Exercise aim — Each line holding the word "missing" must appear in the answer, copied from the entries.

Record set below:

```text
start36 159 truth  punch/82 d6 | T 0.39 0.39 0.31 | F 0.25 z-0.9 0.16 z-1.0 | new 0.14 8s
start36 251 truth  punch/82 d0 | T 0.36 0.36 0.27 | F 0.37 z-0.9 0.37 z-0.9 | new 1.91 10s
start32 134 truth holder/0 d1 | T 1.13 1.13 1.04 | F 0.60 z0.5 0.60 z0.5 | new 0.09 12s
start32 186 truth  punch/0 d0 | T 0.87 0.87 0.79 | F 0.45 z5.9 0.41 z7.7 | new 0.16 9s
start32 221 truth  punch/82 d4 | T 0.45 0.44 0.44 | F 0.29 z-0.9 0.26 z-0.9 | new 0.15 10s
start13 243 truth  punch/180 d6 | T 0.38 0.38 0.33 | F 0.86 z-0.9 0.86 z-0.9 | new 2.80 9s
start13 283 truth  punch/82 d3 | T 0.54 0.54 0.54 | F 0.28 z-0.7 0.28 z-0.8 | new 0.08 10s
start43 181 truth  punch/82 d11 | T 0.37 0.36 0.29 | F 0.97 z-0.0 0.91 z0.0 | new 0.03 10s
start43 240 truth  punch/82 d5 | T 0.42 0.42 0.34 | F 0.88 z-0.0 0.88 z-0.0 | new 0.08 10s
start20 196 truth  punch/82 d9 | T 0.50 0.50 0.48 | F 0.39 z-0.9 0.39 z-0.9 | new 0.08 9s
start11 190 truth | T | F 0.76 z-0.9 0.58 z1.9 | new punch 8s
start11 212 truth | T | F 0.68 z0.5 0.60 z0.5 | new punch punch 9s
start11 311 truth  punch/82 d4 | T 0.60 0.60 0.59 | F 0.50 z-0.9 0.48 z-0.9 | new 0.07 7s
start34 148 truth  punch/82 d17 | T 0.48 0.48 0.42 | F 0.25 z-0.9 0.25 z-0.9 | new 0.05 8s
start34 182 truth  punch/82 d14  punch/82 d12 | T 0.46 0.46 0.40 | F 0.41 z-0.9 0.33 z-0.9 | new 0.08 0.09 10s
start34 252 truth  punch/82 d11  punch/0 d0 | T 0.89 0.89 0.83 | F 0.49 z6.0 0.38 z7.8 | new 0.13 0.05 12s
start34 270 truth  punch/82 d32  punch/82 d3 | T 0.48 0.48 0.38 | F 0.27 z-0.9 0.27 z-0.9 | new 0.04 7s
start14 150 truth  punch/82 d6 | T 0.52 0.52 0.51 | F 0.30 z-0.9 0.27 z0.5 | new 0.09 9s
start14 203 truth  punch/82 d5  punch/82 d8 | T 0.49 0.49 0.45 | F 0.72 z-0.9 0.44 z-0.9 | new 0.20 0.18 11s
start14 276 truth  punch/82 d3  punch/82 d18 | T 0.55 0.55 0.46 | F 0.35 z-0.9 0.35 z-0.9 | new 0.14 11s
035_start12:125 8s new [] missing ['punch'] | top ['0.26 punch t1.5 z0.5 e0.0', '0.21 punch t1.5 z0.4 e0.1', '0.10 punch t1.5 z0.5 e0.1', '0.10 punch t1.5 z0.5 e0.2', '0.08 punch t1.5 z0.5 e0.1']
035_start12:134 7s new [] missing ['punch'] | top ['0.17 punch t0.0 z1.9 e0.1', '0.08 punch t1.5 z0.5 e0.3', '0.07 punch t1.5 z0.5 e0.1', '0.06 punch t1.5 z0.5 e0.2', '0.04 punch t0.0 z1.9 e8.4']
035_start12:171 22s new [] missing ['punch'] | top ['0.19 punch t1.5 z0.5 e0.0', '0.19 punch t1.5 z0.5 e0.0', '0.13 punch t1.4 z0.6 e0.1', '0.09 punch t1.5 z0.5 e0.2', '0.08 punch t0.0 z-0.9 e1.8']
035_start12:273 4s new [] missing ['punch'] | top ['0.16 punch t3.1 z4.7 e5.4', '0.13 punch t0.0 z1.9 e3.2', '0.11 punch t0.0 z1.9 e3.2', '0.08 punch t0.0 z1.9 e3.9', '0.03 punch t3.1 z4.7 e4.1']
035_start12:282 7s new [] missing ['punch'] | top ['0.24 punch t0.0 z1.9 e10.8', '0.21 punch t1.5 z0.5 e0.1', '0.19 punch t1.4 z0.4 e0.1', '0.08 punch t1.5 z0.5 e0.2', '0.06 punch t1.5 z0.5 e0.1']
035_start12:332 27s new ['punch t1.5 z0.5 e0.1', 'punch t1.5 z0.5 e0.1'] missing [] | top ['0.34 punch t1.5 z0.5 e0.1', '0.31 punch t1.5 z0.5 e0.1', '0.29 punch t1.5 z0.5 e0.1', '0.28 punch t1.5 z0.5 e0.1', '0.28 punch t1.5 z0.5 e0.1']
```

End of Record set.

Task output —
035_start12:125 8s new [] missing ['punch'] | top ['0.26 punch t1.5 z0.5 e0.0', '0.21 punch t1.5 z0.4 e0.1', '0.10 punch t1.5 z0.5 e0.1', '0.10 punch t1.5 z0.5 e0.2', '0.08 punch t1.5 z0.5 e0.1']
035_start12:134 7s new [] missing ['punch'] | top ['0.17 punch t0.0 z1.9 e0.1', '0.08 punch t1.5 z0.5 e0.3', '0.07 punch t1.5 z0.5 e0.1', '0.06 punch t1.5 z0.5 e0.2', '0.04 punch t0.0 z1.9 e8.4']
035_start12:171 22s new [] missing ['punch'] | top ['0.19 punch t1.5 z0.5 e0.0', '0.19 punch t1.5 z0.5 e0.0', '0.13 punch t1.4 z0.6 e0.1', '0.09 punch t1.5 z0.5 e0.2', '0.08 punch t0.0 z-0.9 e1.8']
035_start12:273 4s new [] missing ['punch'] | top ['0.16 punch t3.1 z4.7 e5.4', '0.13 punch t0.0 z1.9 e3.2', '0.11 punch t0.0 z1.9 e3.2', '0.08 punch t0.0 z1.9 e3.9', '0.03 punch t3.1 z4.7 e4.1']
035_start12:282 7s new [] missing ['punch'] | top ['0.24 punch t0.0 z1.9 e10.8', '0.21 punch t1.5 z0.5 e0.1', '0.19 punch t1.4 z0.4 e0.1', '0.08 punch t1.5 z0.5 e0.2', '0.06 punch t1.5 z0.5 e0.1']
035_start12:332 27s new ['punch t1.5 z0.5 e0.1', 'punch t1.5 z0.5 e0.1'] missing [] | top ['0.34 punch t1.5 z0.5 e0.1', '0.31 punch t1.5 z0.5 e0.1', '0.29 punch t1.5 z0.5 e0.1', '0.28 punch t1.5 z0.5 e0.1', '0.28 punch t1.5 z0.5 e0.1']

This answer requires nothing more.